Direkt nach dem Seitenwechsel waren die Dinslakener aber wieder voll da. Durch die Treffer von Leon Taraschewski (22.) und Martin Benes (3:3) kämpfte sich das Vanek-Team zurück ins Match.
Dennoch führte das Team aus Belgien durch den Treffer von Pancel, sein Dritter an diesem Abend, in der 30. Spielminute nach dem 2. Drittel noch immer mit 4:3.
Die Kobras wussten aber nach den ersten 40 Minuten, dass hier was gehen kann und so glich Henrik Müller nach gut 49 gespielten Minuten zum 4:4 für das Team vom Niederrhein aus.
In der Schlussphase wurde es dann noch spannender:
Nach 53:48 ging Herentals durch ein Tor von Mitch Morgan erst einmal wieder in Front, aber nur eine Minute danach glich Martin Benes mit seinem zweiten Treffer an diesem Abend abermals für die Kobras aus. 
Nach 60 Minuten hieß es also 5:5 und so ging es in die Overtime.
2 Minuten nach Beginn der Verlängerung gab es für den Gast aus Dinslaken kein Halten mehr, denn die Scheibe zappelte zum 6. und damit letztem Mal im Netz der Belgier. 
Wer denn eigentlich den Treffer erzielte? Da streiten sich die Gelehrten. „Ich war zwar noch als Letzter am Puck aber eigentlich ist das doch egal“, so Stefan Dreyer auf die Frage, wer eigentlich getroffen hat, er oder Martin Benes. 

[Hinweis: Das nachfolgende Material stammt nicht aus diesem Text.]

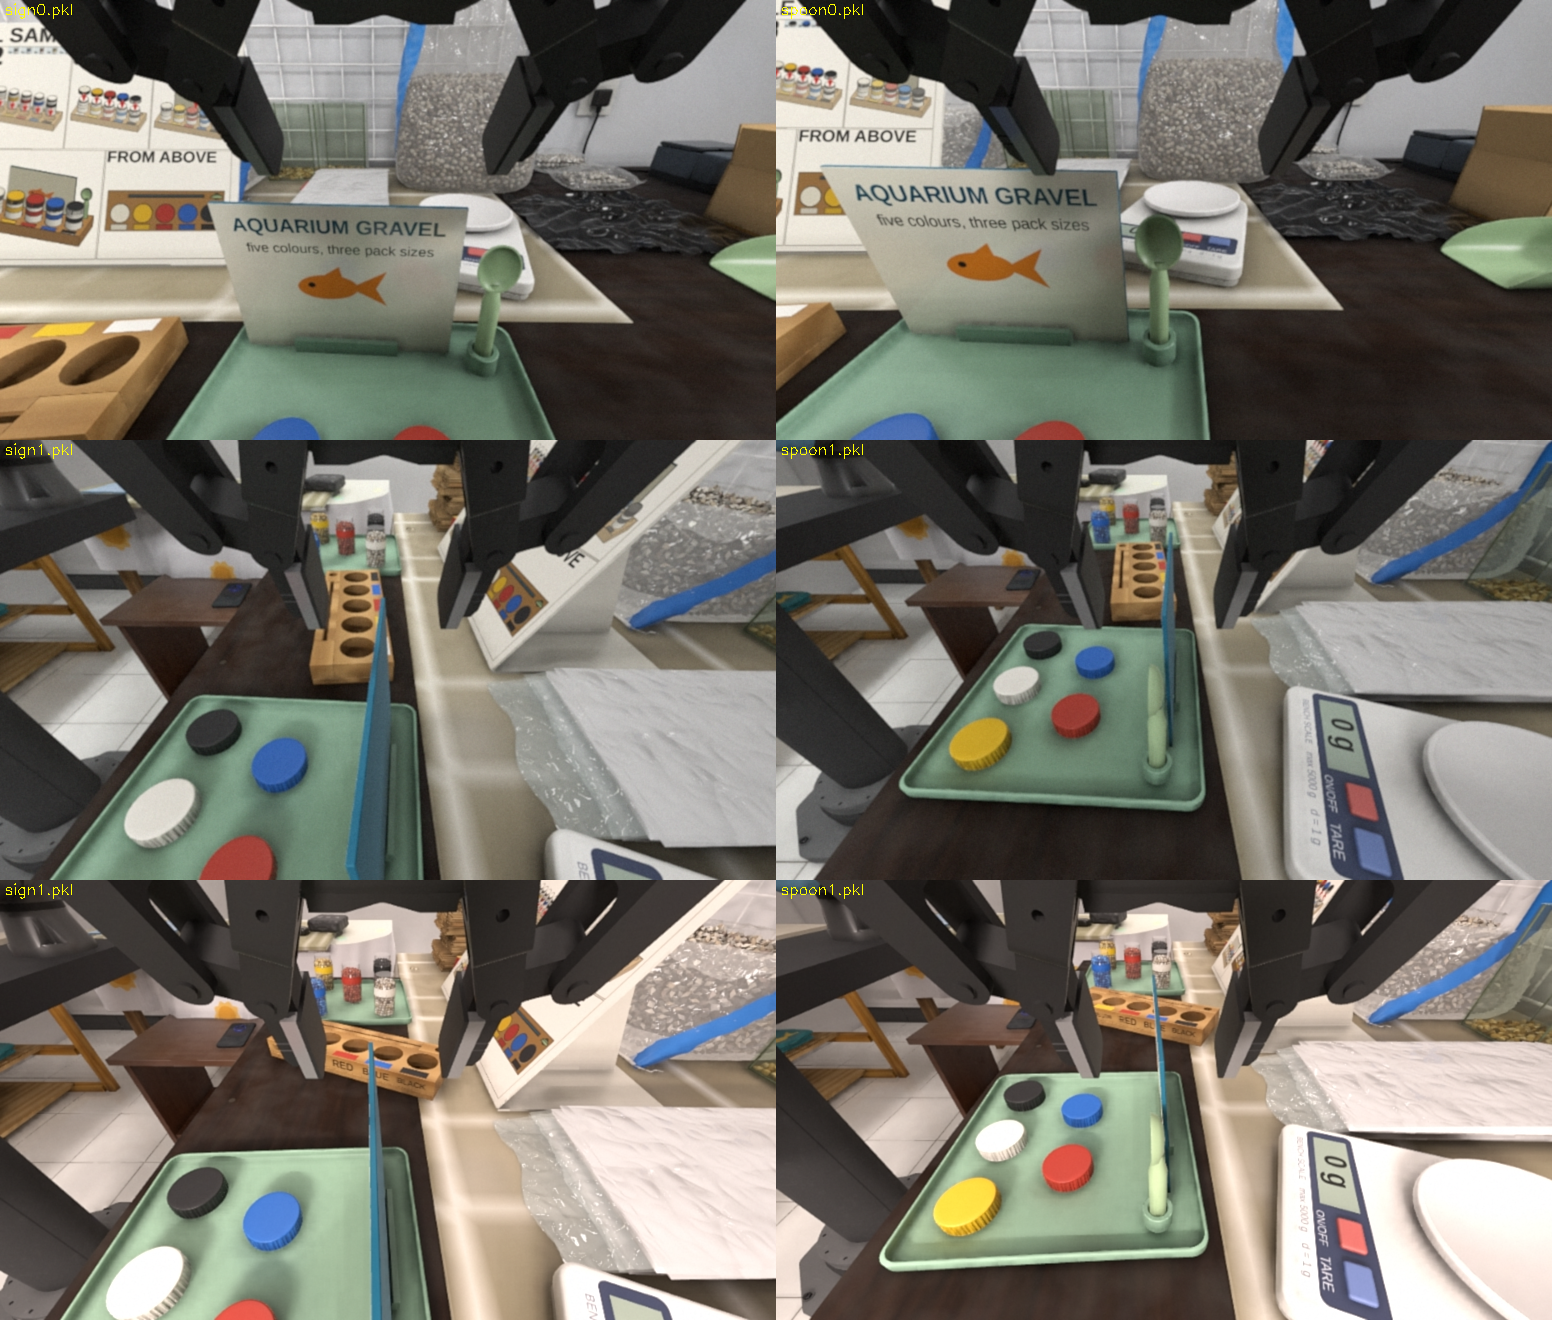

Kurioserweise wird im offiziellen Spielbericht Jesse Parker als Torschütze geführt, doch das entscheidende ist, dass man in Dinslaken verstanden hat, wie man als Team funktioniert und somit dank einer geschlossenen Mannschaftsleistung die ersten IRC-Punkte einfahren konnte.
Am kommenden Samstag geht es dann für die Kobras nach Grefrath zu den Phoenix zum NRW-Pokal-Spiel.